ABSTRACT Saccharin sodium consumption is considered safe and beneficial, owing to its very intense sweetness without any associated calories, but supporting scientific data remain sparse and controversial. Herein, we demonstrate that dose-response relationships existed with regard to administration of saccharin or sucrose to mice for 35 days, and this association involved testis-expressed sweet-tasting molecules (taste receptor type 1 subunit 3 [T1R3]; G protein alpha-gustducin [Galpha]). Mouse body weights and testis weights in middle- and low-dose saccharin-treated groups were increased with up-expressions of molecules involved in testicular sweet taste and steroidogenic (middle saccharin: steroidogenic acute regulatory protein [StAR]; P450 cholesterol side-chain cleavage enzyme [CYP11A1]; 17-alpha-hydroxylase/C17,20-lyase [CYP17A1]; low saccharin: StAR).

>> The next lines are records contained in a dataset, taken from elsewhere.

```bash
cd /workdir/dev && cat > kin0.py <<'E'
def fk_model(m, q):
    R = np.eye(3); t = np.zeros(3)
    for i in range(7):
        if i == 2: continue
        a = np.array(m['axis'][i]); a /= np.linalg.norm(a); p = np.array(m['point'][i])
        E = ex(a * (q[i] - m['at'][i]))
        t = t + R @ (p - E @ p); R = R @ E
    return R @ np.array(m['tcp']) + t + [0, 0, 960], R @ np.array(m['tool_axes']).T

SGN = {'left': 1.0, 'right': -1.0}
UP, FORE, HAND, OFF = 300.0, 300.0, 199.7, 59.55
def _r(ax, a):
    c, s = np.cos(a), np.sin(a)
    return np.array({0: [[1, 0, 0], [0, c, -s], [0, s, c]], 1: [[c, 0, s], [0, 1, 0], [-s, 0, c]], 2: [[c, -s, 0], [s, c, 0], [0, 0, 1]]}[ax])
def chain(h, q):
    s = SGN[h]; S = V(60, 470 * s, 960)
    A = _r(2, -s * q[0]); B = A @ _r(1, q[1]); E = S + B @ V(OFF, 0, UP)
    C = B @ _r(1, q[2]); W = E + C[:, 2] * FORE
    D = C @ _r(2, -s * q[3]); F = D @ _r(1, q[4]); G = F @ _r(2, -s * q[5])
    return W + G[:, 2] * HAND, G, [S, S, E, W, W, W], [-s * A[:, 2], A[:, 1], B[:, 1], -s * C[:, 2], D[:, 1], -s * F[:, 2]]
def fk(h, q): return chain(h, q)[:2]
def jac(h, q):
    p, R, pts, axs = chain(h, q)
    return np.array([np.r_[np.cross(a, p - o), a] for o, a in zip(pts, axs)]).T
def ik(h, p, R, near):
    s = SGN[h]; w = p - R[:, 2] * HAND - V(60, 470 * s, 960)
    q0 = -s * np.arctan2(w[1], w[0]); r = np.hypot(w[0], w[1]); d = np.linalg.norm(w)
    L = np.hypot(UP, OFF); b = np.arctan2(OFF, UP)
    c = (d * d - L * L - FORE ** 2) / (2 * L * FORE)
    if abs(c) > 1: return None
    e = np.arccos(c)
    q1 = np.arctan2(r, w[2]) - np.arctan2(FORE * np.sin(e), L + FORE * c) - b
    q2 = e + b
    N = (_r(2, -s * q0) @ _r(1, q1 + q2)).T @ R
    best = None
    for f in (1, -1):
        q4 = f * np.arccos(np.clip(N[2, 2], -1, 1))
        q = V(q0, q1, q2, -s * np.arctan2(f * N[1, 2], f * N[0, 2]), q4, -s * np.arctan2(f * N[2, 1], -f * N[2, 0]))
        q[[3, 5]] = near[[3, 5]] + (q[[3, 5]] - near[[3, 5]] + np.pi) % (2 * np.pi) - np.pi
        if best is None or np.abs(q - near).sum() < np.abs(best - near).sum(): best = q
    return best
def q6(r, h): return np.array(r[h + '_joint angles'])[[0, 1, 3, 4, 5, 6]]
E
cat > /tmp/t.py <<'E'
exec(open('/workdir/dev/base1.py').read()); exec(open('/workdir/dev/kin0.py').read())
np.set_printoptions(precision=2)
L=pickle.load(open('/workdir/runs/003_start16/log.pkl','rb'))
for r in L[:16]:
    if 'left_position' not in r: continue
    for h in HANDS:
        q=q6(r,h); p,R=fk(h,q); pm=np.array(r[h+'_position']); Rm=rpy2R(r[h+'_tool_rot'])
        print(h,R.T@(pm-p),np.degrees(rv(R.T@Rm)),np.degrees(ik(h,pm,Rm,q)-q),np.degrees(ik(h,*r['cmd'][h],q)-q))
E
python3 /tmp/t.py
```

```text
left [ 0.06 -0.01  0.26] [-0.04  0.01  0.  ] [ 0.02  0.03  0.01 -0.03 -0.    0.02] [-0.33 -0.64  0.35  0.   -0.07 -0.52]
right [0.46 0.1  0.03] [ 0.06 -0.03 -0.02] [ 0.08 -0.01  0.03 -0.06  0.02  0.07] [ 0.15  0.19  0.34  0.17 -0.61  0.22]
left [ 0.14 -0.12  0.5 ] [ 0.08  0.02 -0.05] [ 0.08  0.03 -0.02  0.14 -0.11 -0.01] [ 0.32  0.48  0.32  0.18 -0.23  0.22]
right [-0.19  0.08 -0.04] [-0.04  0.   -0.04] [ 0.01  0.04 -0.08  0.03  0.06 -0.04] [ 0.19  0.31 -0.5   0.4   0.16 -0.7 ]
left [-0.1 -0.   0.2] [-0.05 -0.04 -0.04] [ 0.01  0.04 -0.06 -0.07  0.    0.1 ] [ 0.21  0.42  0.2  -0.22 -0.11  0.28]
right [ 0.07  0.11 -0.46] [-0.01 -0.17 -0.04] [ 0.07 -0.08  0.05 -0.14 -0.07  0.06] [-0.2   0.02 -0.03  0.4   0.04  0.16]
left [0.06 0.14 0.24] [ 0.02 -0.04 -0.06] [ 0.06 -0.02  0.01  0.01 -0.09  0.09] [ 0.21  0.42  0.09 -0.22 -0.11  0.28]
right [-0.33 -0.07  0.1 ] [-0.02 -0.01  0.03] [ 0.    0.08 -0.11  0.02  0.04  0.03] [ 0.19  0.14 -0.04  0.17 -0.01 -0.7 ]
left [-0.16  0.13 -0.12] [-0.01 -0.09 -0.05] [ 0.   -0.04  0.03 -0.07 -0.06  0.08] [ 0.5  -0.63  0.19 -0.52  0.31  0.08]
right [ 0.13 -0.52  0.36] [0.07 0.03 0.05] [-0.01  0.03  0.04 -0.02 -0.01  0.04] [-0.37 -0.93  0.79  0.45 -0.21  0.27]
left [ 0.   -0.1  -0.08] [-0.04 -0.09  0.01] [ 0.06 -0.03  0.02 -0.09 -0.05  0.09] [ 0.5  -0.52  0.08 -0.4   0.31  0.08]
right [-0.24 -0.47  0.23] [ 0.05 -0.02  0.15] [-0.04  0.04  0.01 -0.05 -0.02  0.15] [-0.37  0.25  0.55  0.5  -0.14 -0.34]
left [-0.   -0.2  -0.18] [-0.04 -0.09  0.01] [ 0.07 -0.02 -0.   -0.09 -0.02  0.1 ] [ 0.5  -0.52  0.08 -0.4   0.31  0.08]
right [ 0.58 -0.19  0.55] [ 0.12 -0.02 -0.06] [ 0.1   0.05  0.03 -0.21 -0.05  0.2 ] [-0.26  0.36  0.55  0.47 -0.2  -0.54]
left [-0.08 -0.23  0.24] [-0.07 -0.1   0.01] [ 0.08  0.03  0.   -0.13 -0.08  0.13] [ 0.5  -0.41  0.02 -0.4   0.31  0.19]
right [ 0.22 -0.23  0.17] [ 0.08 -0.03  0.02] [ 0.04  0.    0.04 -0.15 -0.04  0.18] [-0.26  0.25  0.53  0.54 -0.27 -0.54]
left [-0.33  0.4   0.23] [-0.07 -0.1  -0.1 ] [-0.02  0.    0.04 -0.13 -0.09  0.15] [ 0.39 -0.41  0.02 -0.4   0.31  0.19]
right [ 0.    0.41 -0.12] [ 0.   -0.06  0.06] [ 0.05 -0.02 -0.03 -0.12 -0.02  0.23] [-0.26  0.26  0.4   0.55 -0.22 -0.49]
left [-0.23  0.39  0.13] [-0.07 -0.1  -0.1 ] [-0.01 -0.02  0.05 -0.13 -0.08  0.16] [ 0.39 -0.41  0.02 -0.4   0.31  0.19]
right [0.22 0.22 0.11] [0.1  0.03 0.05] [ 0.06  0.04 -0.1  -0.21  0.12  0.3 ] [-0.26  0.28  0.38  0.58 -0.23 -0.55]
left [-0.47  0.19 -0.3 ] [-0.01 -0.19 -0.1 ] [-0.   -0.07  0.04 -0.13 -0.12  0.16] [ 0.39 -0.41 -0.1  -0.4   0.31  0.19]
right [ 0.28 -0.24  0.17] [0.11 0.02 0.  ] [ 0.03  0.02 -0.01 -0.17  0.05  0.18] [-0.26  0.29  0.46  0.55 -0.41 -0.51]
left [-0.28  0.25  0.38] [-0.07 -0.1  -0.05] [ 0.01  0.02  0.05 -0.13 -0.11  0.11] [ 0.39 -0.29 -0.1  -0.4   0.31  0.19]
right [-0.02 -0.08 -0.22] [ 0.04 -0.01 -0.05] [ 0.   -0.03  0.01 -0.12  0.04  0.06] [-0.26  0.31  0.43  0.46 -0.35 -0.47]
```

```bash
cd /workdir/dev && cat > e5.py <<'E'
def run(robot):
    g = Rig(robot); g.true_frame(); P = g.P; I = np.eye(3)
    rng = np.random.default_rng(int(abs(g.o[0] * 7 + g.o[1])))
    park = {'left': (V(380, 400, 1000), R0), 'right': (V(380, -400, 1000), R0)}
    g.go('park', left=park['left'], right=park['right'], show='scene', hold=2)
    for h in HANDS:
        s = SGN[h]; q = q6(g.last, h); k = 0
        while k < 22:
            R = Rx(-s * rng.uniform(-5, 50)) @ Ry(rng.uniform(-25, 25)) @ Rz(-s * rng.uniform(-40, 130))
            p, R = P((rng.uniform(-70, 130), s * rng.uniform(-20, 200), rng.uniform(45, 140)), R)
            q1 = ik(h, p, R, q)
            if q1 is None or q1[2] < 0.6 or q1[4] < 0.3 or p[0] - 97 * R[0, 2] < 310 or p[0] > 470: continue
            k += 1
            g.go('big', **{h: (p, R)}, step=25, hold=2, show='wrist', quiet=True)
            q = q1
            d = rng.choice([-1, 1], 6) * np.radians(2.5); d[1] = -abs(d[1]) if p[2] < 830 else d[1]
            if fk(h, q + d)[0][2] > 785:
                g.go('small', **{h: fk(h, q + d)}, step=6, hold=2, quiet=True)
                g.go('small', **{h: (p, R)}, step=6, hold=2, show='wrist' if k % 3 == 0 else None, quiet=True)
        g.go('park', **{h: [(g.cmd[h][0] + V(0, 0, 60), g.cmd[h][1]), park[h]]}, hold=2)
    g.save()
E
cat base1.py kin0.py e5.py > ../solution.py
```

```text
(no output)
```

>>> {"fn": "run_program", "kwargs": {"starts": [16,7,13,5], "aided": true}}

Moreover, a high-dose saccharin-related decline in reproductive hormone levels and injuries to testis and sperm were observed to be associated with suppression of testicular T1R3 and Galpha, as well as steroidogenic-related factors (StAR; 3-beta-hydroxysteroid dehydrogenase [3-beta-HSD]; CYP11A1; CYP17A1; 17-beta-hydroxysteroid dehydrogenase [17-beta-HSD]), and activation of cleaved caspase-3. However, abnormalities of the testis and sperm in high- and middle-dose sucrose-exposed mice were related to the increased-cleaved caspase-3, but independent of T1R3 and/or Galpha. Collectively, our results clearly suggest that saccharin-induced physiologic effects on testis are associated with testicular T1R3 and Galpha, which differed from sucrose. We hence call for a reassessment of the excessive use of sweeteners in daily life, especially artificial ones, considering their potential side effects.